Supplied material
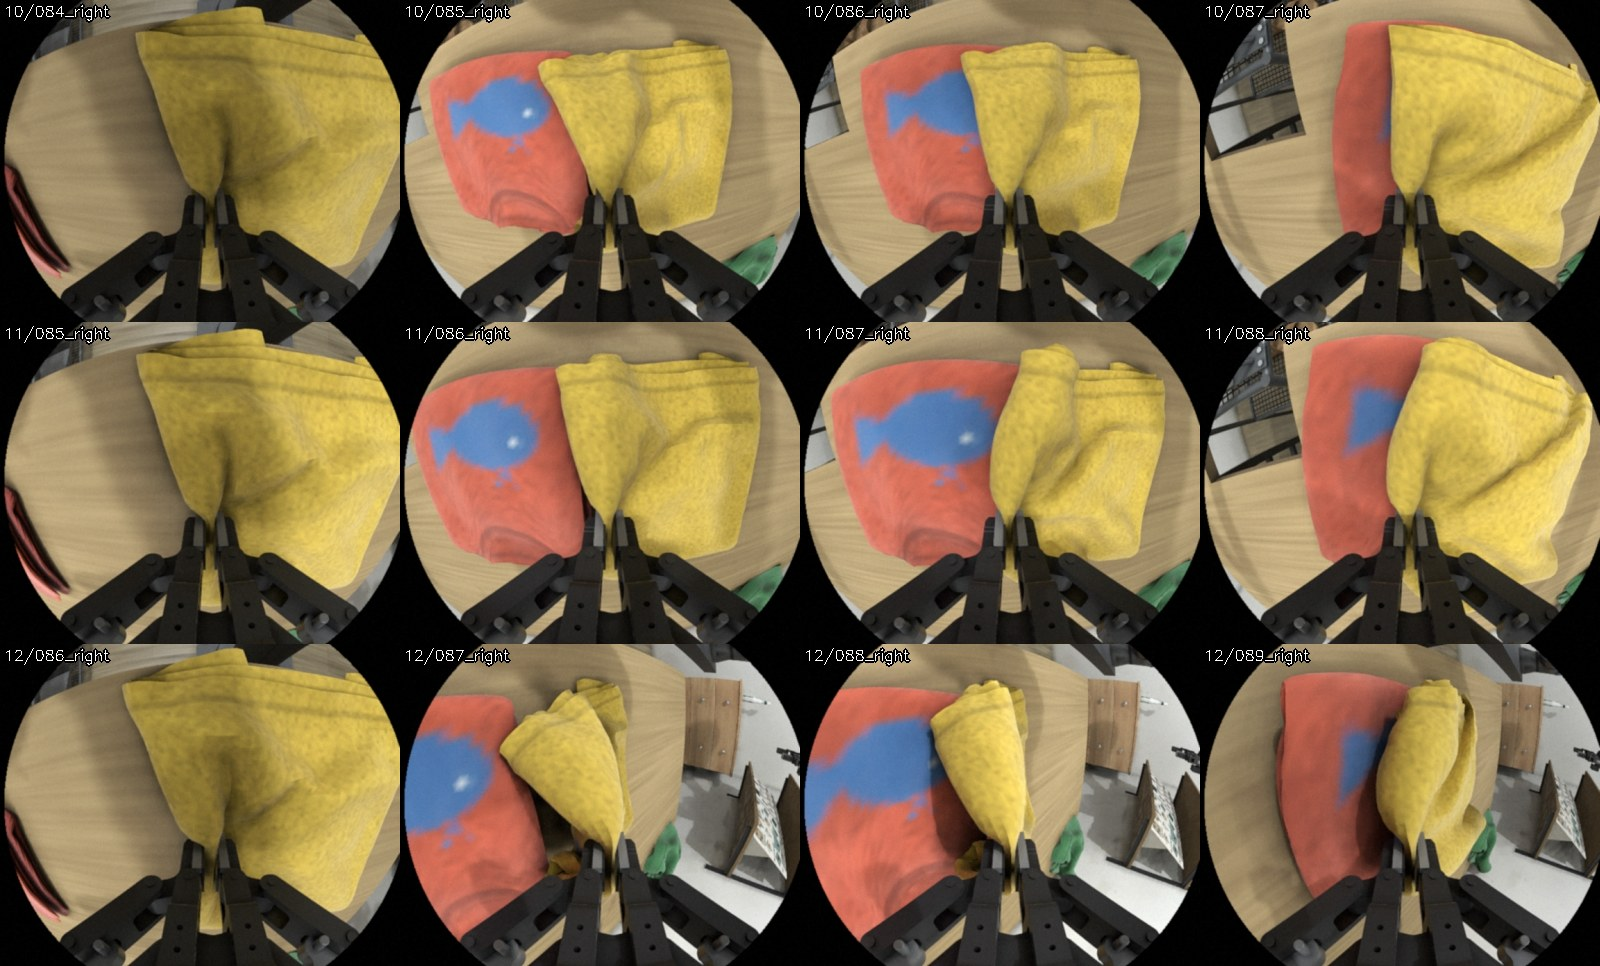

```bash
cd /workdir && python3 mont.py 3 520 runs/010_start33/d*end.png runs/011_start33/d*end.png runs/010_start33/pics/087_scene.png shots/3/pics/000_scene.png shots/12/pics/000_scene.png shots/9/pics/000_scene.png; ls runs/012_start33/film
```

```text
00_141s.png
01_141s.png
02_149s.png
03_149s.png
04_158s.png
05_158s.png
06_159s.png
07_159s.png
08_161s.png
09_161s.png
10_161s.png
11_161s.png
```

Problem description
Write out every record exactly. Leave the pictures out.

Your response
```bash
cd /workdir && python3 mont.py 3 520 runs/010_start33/d*end.png runs/011_start33/d*end.png runs/010_start33/pics/087_scene.png shots/3/pics/000_scene.png shots/12/pics/000_scene.png shots/9/pics/000_scene.png; ls runs/012_start33/film
```

```text
00_141s.png
01_141s.png
02_149s.png
03_149s.png
04_158s.png
05_158s.png
06_159s.png
07_159s.png
08_161s.png
09_161s.png
10_161s.png
11_161s.png
```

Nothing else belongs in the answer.